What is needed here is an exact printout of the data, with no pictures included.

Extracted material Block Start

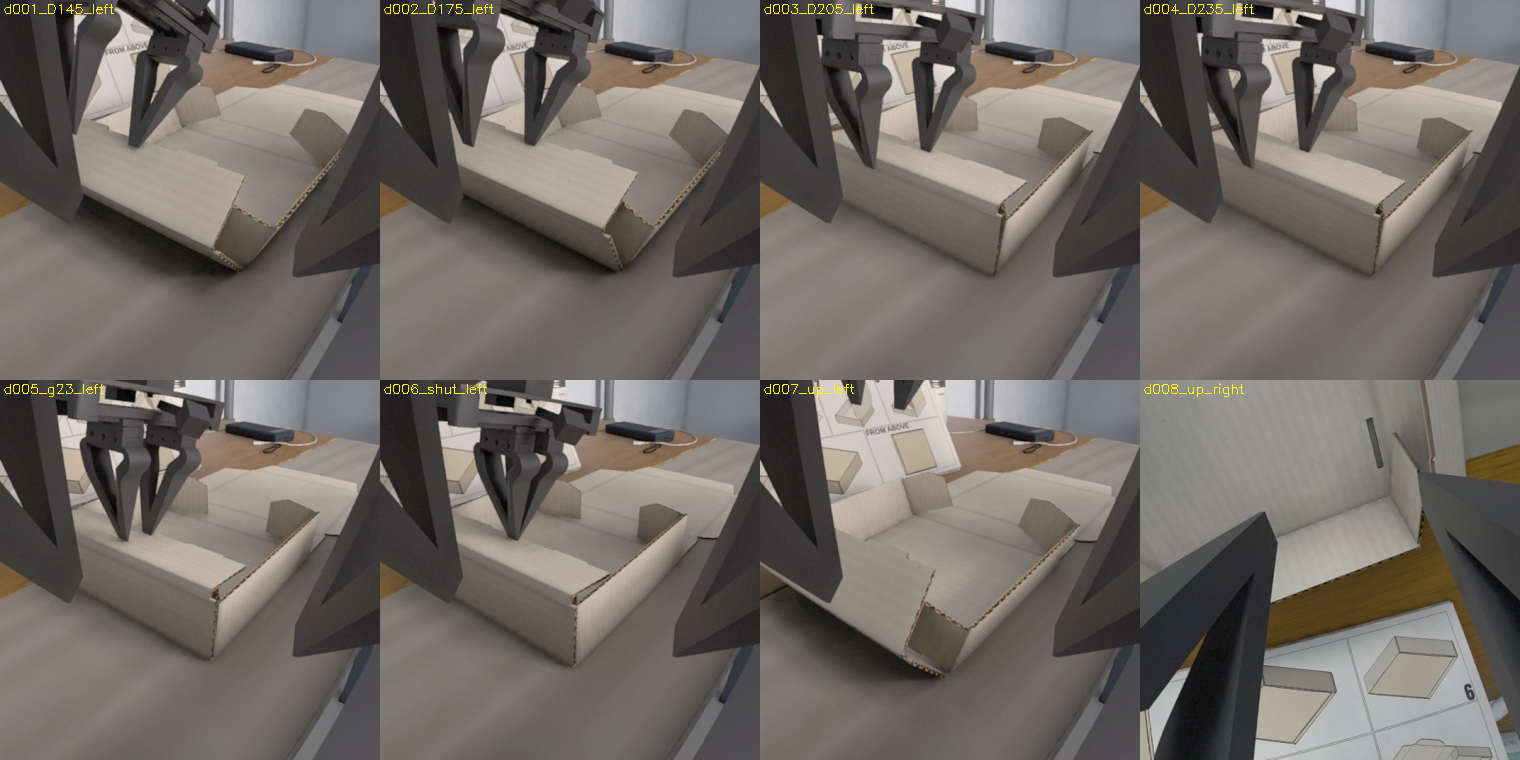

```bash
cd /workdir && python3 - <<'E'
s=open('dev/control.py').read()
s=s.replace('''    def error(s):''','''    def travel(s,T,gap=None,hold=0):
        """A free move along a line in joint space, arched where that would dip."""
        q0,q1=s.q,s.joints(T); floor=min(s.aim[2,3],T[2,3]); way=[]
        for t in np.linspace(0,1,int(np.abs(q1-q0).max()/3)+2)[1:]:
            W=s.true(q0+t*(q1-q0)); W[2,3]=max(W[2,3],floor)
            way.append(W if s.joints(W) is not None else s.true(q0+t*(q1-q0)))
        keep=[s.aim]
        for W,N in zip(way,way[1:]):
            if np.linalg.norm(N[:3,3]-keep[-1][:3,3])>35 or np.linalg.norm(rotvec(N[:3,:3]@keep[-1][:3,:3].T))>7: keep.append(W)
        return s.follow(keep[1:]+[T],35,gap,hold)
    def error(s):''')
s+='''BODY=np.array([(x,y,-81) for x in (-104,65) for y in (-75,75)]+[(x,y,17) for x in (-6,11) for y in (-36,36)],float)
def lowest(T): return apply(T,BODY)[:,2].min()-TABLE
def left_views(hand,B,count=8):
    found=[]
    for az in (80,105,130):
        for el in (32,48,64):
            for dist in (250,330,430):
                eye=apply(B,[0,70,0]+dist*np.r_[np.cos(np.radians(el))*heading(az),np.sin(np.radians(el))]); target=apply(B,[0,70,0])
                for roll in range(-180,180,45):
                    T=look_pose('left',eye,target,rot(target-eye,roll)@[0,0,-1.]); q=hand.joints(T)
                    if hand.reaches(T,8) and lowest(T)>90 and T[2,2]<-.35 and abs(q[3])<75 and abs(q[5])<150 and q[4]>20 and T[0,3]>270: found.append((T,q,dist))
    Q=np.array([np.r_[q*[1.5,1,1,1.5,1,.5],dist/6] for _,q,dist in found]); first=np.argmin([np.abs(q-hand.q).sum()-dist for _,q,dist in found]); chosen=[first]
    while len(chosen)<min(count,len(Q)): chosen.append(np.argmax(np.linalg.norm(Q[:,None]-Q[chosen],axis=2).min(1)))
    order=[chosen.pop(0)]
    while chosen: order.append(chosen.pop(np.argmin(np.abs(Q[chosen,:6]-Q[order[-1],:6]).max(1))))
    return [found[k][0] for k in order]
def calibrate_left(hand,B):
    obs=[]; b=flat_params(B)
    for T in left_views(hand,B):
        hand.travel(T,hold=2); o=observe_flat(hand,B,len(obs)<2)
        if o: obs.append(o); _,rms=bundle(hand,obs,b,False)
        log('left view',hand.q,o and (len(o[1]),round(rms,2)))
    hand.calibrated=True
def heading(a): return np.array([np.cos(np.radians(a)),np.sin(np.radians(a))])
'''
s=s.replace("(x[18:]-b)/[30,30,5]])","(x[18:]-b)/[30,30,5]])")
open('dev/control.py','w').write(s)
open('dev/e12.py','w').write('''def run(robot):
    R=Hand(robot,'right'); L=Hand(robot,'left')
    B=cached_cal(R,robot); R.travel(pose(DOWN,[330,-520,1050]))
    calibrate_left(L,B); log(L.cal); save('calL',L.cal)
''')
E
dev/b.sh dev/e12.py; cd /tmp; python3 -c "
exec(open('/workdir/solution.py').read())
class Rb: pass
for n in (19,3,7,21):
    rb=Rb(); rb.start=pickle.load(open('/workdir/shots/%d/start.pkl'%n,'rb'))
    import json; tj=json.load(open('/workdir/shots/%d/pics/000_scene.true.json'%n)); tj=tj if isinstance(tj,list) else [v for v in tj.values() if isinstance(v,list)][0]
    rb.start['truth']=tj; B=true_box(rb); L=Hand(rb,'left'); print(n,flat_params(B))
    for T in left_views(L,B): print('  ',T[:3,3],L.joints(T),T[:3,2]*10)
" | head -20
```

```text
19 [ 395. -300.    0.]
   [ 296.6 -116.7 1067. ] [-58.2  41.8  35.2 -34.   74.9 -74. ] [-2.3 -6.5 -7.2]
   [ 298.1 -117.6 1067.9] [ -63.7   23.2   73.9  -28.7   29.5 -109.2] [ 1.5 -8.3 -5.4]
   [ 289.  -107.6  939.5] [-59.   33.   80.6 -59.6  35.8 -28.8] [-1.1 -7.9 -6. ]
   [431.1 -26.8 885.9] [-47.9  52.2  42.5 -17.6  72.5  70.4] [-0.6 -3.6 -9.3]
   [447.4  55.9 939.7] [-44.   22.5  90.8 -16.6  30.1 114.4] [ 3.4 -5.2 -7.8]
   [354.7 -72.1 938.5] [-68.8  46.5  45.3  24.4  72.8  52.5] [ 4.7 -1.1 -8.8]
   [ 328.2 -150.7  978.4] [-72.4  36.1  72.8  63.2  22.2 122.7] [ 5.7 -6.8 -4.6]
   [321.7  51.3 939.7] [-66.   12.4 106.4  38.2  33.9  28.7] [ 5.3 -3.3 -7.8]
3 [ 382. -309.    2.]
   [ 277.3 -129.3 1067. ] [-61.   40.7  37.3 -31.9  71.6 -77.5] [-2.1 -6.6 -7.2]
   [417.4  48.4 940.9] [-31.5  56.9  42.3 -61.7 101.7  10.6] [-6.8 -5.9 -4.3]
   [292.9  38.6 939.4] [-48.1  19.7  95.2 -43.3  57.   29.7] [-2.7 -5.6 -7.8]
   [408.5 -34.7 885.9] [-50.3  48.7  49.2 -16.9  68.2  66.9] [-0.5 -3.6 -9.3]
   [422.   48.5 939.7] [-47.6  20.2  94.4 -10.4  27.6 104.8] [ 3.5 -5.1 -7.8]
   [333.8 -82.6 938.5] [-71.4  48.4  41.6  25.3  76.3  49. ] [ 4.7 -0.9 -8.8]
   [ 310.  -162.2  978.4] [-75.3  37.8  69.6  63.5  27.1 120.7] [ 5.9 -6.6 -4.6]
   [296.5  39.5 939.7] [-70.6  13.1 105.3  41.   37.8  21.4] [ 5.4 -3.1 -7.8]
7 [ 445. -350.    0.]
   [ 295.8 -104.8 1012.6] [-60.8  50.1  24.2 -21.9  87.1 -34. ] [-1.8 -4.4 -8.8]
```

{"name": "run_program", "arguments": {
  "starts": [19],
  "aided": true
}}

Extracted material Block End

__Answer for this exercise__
```bash
cd /workdir && python3 - <<'E'
s=open('dev/control.py').read()
s=s.replace('''    def error(s):''','''    def travel(s,T,gap=None,hold=0):
        """A free move along a line in joint space, arched where that would dip."""
        q0,q1=s.q,s.joints(T); floor=min(s.aim[2,3],T[2,3]); way=[]
        for t in np.linspace(0,1,int(np.abs(q1-q0).max()/3)+2)[1:]:
            W=s.true(q0+t*(q1-q0)); W[2,3]=max(W[2,3],floor)
            way.append(W if s.joints(W) is not None else s.true(q0+t*(q1-q0)))
        keep=[s.aim]
        for W,N in zip(way,way[1:]):
            if np.linalg.norm(N[:3,3]-keep[-1][:3,3])>35 or np.linalg.norm(rotvec(N[:3,:3]@keep[-1][:3,:3].T))>7: keep.append(W)
        return s.follow(keep[1:]+[T],35,gap,hold)
    def error(s):''')
s+='''BODY=np.array([(x,y,-81) for x in (-104,65) for y in (-75,75)]+[(x,y,17) for x in (-6,11) for y in (-36,36)],float)
def lowest(T): return apply(T,BODY)[:,2].min()-TABLE
def left_views(hand,B,count=8):
    found=[]
    for az in (80,105,130):
        for el in (32,48,64):
            for dist in (250,330,430):
                eye=apply(B,[0,70,0]+dist*np.r_[np.cos(np.radians(el))*heading(az),np.sin(np.radians(el))]); target=apply(B,[0,70,0])
                for roll in range(-180,180,45):
                    T=look_pose('left',eye,target,rot(target-eye,roll)@[0,0,-1.]); q=hand.joints(T)
                    if hand.reaches(T,8) and lowest(T)>90 and T[2,2]<-.35 and abs(q[3])<75 and abs(q[5])<150 and q[4]>20 and T[0,3]>270: found.append((T,q,dist))
    Q=np.array([np.r_[q*[1.5,1,1,1.5,1,.5],dist/6] for _,q,dist in found]); first=np.argmin([np.abs(q-hand.q).sum()-dist for _,q,dist in found]); chosen=[first]
    while len(chosen)<min(count,len(Q)): chosen.append(np.argmax(np.linalg.norm(Q[:,None]-Q[chosen],axis=2).min(1)))
    order=[chosen.pop(0)]
    while chosen: order.append(chosen.pop(np.argmin(np.abs(Q[chosen,:6]-Q[order[-1],:6]).max(1))))
    return [found[k][0] for k in order]
def calibrate_left(hand,B):
    obs=[]; b=flat_params(B)
    for T in left_views(hand,B):
        hand.travel(T,hold=2); o=observe_flat(hand,B,len(obs)<2)
        if o: obs.append(o); _,rms=bundle(hand,obs,b,False)
        log('left view',hand.q,o and (len(o[1]),round(rms,2)))
    hand.calibrated=True
def heading(a): return np.array([np.cos(np.radians(a)),np.sin(np.radians(a))])
'''
s=s.replace("(x[18:]-b)/[30,30,5]])","(x[18:]-b)/[30,30,5]])")
open('dev/control.py','w').write(s)
open('dev/e12.py','w').write('''def run(robot):
    R=Hand(robot,'right'); L=Hand(robot,'left')
    B=cached_cal(R,robot); R.travel(pose(DOWN,[330,-520,1050]))
    calibrate_left(L,B); log(L.cal); save('calL',L.cal)
''')
E
dev/b.sh dev/e12.py; cd /tmp; python3 -c "
exec(open('/workdir/solution.py').read())
class Rb: pass
for n in (19,3,7,21):
    rb=Rb(); rb.start=pickle.load(open('/workdir/shots/%d/start.pkl'%n,'rb'))
    import json; tj=json.load(open('/workdir/shots/%d/pics/000_scene.true.json'%n)); tj=tj if isinstance(tj,list) else [v for v in tj.values() if isinstance(v,list)][0]
    rb.start['truth']=tj; B=true_box(rb); L=Hand(rb,'left'); print(n,flat_params(B))
    for T in left_views(L,B): print('  ',T[:3,3],L.joints(T),T[:3,2]*10)
" | head -20
```

```text
19 [ 395. -300.    0.]
   [ 296.6 -116.7 1067. ] [-58.2  41.8  35.2 -34.   74.9 -74. ] [-2.3 -6.5 -7.2]
   [ 298.1 -117.6 1067.9] [ -63.7   23.2   73.9  -28.7   29.5 -109.2] [ 1.5 -8.3 -5.4]
   [ 289.  -107.6  939.5] [-59.   33.   80.6 -59.6  35.8 -28.8] [-1.1 -7.9 -6. ]
   [431.1 -26.8 885.9] [-47.9  52.2  42.5 -17.6  72.5  70.4] [-0.6 -3.6 -9.3]
   [447.4  55.9 939.7] [-44.   22.5  90.8 -16.6  30.1 114.4] [ 3.4 -5.2 -7.8]
   [354.7 -72.1 938.5] [-68.8  46.5  45.3  24.4  72.8  52.5] [ 4.7 -1.1 -8.8]
   [ 328.2 -150.7  978.4] [-72.4  36.1  72.8  63.2  22.2 122.7] [ 5.7 -6.8 -4.6]
   [321.7  51.3 939.7] [-66.   12.4 106.4  38.2  33.9  28.7] [ 5.3 -3.3 -7.8]
3 [ 382. -309.    2.]
   [ 277.3 -129.3 1067. ] [-61.   40.7  37.3 -31.9  71.6 -77.5] [-2.1 -6.6 -7.2]
   [417.4  48.4 940.9] [-31.5  56.9  42.3 -61.7 101.7  10.6] [-6.8 -5.9 -4.3]
   [292.9  38.6 939.4] [-48.1  19.7  95.2 -43.3  57.   29.7] [-2.7 -5.6 -7.8]
   [408.5 -34.7 885.9] [-50.3  48.7  49.2 -16.9  68.2  66.9] [-0.5 -3.6 -9.3]
   [422.   48.5 939.7] [-47.6  20.2  94.4 -10.4  27.6 104.8] [ 3.5 -5.1 -7.8]
   [333.8 -82.6 938.5] [-71.4  48.4  41.6  25.3  76.3  49. ] [ 4.7 -0.9 -8.8]
   [ 310.  -162.2  978.4] [-75.3  37.8  69.6  63.5  27.1 120.7] [ 5.9 -6.6 -4.6]
   [296.5  39.5 939.7] [-70.6  13.1 105.3  41.   37.8  21.4] [ 5.4 -3.1 -7.8]
7 [ 445. -350.    0.]
   [ 295.8 -104.8 1012.6] [-60.8  50.1  24.2 -21.9  87.1 -34. ] [-1.8 -4.4 -8.8]
```

{"name": "run_program", "arguments": {
  "starts": [19],
  "aided": true
}}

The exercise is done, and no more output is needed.